Nestes tempos de multidões, de explosão demográfica, de espaços terrestres ocupados, a verdade do tráfico humano se manifesta de forma expressa e só quem faz uma opção, covarde, de não ver, é que não leva a sério esta realidade. Logo no início de seu pontificado, o Papa Francisco, foi de barco, até a ilha italiana de Lampadusa, movido pelo espírito de compaixão, no sentido de solidarizar-se e de denunciar a situação calamitosa dos refugiados africanos que se submetem a qualquer tipo de situação, e muitos deles, a um sistema perverso de tráfico humano.

Disse ele naquela ocasião: “Ninguém chora estes mortos”, criticando “os traficantes” que “exploram a pobreza dos outros.” O favorecimento que as guerras provocam a uma forçosa mobilidade humana, acentua o tráfico de pessoas com os fins mais diversos, desde a exploração do trabalho até o abuso sexual, e envolvem até aberrações como a venda de órgãos. O tráfico humano existe desde imemoriais tempos. O filho do patriarca Jacó, José, foi a primeira vítima descrita pela Bíblia, tendo sido feito mercadoria e enganado pelo seu próprio pai. Na mácula indelével na História do Brasil, a escravidão de africanos, registra um sistema de fundamento legal, econômico e socialmente aceito, desde o início da colonização portuguesa até a Libertação dos Escravos pela corajosa Princesa Isabel. Hoje isso tudo, formalmente, parece passado.

Qualquer tipo de tráfico humano é crime, tipificado por lei em todo o mundo, repudiado pelos discursos governamentais e assunto merecedor de espanto para os comuns. Todavia, o que parece ser algo de uma história passada, renova-se com toda a força, e talvez manifestada através de uma situação de ignomínia antes nunca vista.
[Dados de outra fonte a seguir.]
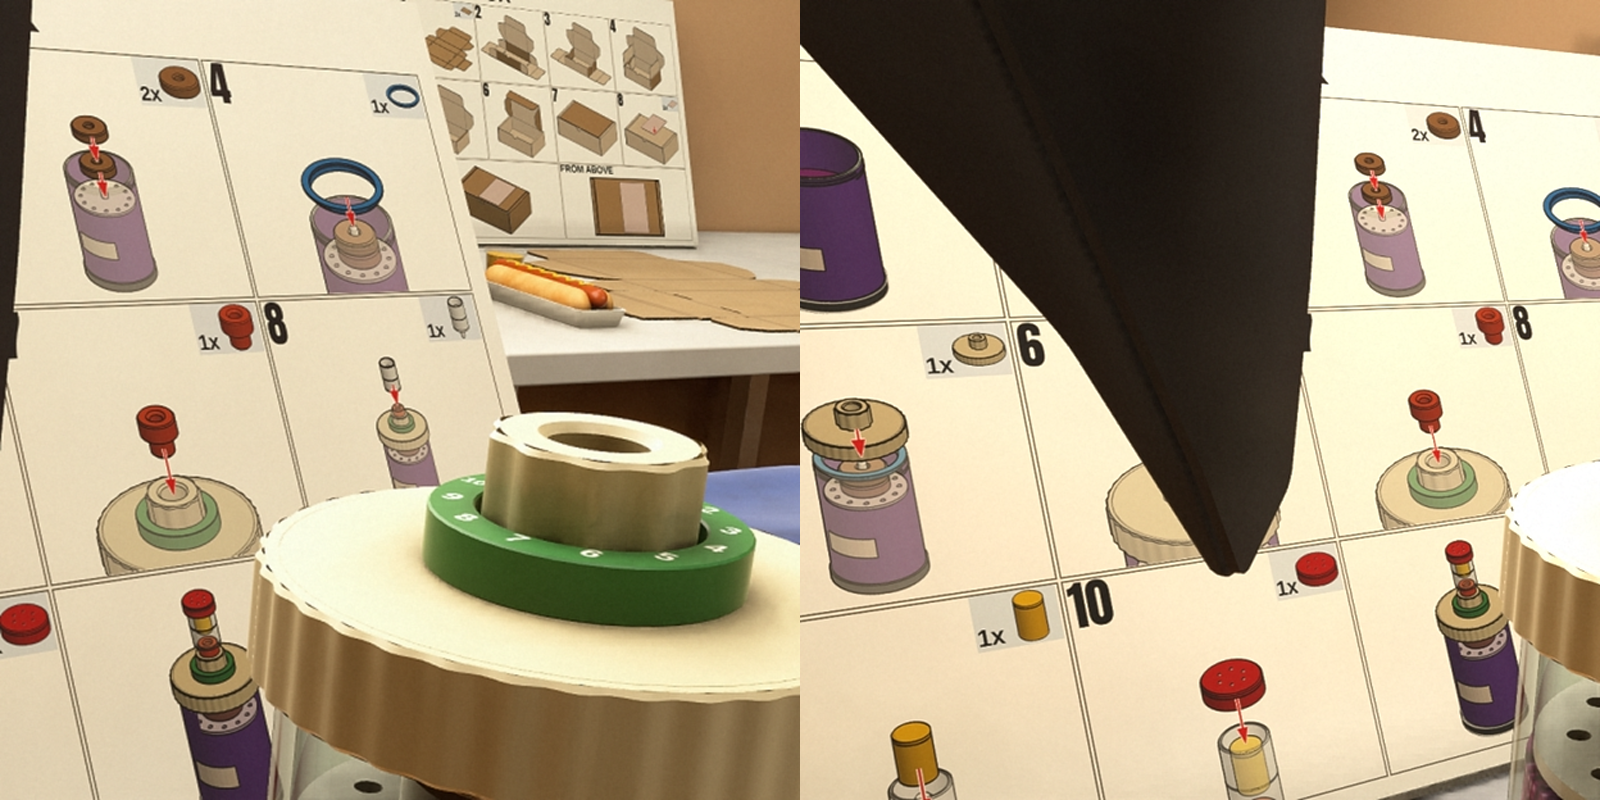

Segundo o “Relatório Global de 2012 sobre Tráfico de Pessoas” do Escritório das Nações Unidas para Drogas e Crime (UNODC), a maioria das vítimas da América do Sul é traficada dentro da região, em geral a países vizinhos relativamente mais ricos. “Vítimas oriundas da Bolívia têm sido detectadas no Brasil, Chile e Peru”, diz o UNODC.

“No Chile, detectaram-se vítimas do Brasil, Equador, Paraguai e Peru.” Espanha, Suíça e Holanda também são destinos frequentes de vítimas sul-americanas, entre elas as brasileiras. No entanto, poucos casos de tráfico envolvendo brasileiros são corretamente identificados na Europa. “Isso porque muitos brasileiros e brasileiras em situação de tráfico acabam sendo deportados como imigrantes indocumentados”, diz Fabiana Gorenstein, oficial de projetos do Centro Internacional para o Desenvolvimento de Políticas Migratórias (ICMPD), com sede em Viena. “Algumas vezes, nem as vítimas nem as autoridades percebem que estão frente a um caso de tráfico.”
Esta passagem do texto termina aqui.